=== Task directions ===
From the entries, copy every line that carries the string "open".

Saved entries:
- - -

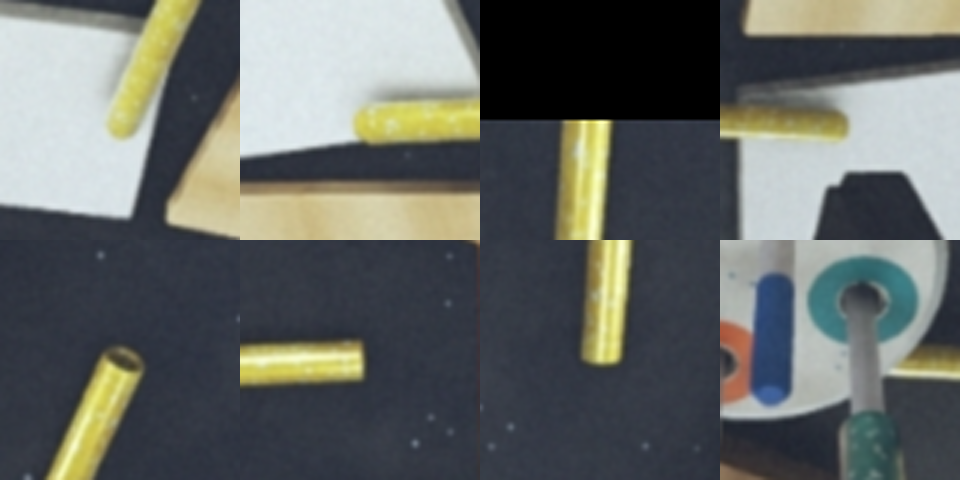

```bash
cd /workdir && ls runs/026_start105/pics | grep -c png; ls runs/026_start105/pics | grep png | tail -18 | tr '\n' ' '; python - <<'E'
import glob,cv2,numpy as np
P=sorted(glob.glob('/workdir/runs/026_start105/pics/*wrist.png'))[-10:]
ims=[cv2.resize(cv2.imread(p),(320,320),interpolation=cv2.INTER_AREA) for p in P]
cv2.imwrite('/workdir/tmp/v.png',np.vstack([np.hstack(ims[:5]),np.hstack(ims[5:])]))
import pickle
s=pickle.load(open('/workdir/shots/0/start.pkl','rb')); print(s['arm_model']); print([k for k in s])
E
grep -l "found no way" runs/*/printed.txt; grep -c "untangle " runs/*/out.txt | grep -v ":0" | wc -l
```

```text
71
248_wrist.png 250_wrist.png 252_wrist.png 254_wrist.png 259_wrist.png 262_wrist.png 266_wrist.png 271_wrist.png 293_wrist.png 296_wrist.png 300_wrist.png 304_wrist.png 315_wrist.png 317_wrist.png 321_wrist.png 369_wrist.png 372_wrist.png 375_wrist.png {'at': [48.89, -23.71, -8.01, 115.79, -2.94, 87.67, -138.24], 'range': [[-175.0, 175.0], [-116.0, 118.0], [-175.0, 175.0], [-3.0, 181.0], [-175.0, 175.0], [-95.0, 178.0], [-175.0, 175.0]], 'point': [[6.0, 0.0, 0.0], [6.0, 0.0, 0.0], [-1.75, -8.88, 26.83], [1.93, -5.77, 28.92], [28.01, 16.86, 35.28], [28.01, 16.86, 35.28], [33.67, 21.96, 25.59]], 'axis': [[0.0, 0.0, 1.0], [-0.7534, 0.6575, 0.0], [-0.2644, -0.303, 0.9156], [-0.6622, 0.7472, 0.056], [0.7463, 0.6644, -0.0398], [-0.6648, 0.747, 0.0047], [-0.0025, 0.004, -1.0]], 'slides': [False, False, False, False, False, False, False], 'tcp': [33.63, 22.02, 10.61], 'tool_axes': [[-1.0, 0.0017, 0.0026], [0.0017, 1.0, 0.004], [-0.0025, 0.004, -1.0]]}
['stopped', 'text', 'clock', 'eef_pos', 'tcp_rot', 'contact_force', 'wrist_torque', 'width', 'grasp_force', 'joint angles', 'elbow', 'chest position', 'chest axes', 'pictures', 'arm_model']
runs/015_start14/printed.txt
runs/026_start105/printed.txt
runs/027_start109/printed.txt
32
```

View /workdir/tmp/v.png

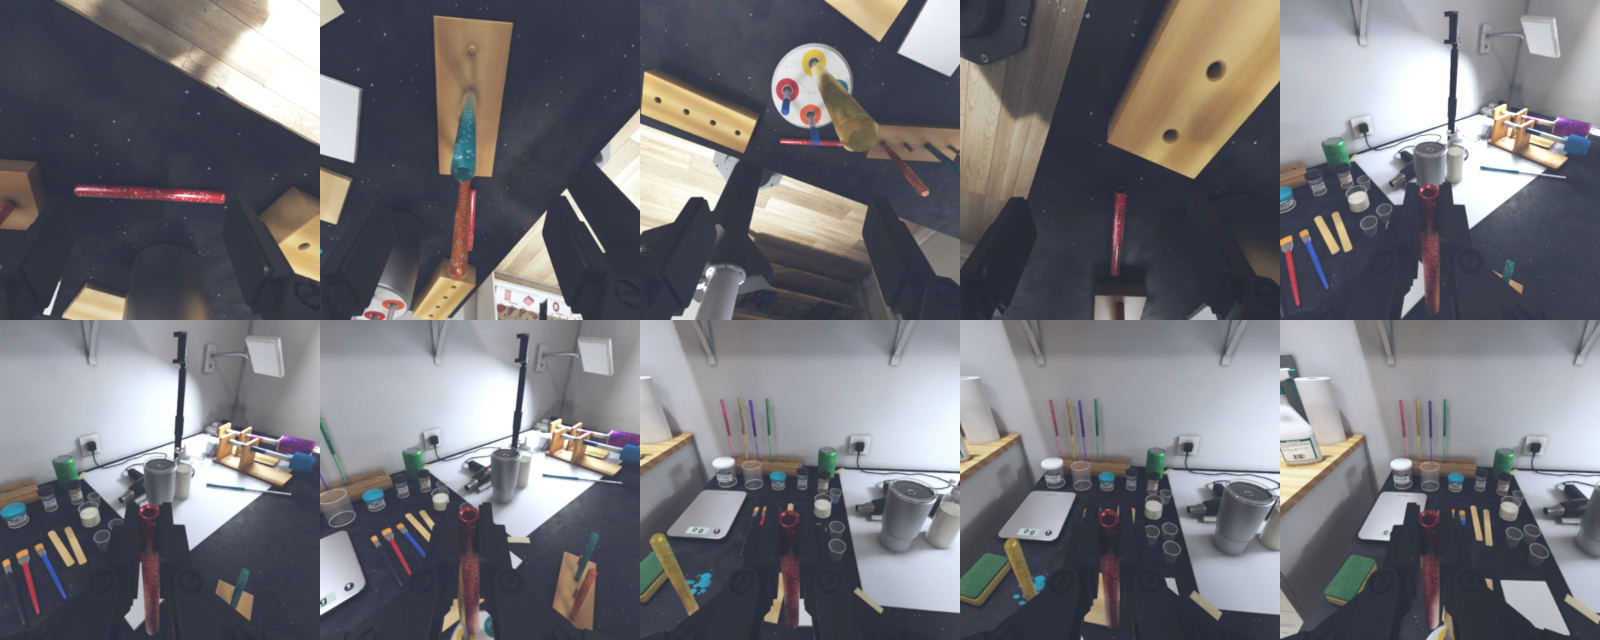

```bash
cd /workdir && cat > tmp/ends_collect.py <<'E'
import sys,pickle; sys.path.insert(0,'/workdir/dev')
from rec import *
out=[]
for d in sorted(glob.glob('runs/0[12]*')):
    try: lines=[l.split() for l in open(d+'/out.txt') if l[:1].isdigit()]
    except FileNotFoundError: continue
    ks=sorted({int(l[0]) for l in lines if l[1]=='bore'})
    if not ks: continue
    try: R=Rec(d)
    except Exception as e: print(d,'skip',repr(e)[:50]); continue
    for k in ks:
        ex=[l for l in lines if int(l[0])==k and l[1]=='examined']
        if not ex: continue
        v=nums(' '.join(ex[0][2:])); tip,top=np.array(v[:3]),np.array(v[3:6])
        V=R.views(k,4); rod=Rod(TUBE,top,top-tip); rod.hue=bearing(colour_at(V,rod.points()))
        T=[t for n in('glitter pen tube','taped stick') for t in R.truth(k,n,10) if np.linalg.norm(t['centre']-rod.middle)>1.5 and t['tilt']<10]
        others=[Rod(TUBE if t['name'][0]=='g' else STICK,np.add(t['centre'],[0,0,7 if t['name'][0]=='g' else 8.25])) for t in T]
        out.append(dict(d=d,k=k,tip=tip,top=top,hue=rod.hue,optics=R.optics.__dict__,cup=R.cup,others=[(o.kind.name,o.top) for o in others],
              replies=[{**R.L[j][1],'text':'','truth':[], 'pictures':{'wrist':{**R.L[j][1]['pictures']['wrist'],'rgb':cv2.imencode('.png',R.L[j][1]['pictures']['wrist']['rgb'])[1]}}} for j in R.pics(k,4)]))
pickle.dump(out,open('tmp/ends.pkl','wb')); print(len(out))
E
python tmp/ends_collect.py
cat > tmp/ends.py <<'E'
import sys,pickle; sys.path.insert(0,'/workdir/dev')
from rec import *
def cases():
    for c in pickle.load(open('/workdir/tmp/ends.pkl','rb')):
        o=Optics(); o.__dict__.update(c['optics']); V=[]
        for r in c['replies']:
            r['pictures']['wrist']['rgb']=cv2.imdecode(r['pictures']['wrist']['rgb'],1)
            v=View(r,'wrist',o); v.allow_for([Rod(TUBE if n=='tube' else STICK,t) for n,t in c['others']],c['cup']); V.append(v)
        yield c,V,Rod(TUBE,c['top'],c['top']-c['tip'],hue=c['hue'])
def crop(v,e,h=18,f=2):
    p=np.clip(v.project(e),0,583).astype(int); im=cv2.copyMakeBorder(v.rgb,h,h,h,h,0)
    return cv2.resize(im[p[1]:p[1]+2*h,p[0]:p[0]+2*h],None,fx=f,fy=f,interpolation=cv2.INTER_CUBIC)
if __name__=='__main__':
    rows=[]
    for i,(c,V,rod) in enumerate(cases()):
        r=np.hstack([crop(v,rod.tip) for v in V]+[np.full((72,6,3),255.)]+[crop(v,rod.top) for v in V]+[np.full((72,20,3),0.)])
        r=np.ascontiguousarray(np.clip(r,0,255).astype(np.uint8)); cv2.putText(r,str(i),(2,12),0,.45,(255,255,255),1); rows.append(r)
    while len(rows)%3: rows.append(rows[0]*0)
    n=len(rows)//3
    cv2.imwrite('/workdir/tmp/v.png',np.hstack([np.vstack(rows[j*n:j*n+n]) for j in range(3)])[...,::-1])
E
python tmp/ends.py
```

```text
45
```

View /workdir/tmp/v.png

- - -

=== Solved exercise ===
s=pickle.load(open('/workdir/shots/0/start.pkl','rb')); print(s['arm_model']); print([k for k in s])
    try: lines=[l.split() for l in open(d+'/out.txt') if l[:1].isdigit()]
pickle.dump(out,open('tmp/ends.pkl','wb')); print(len(out))
    for c in pickle.load(open('/workdir/tmp/ends.pkl','rb')):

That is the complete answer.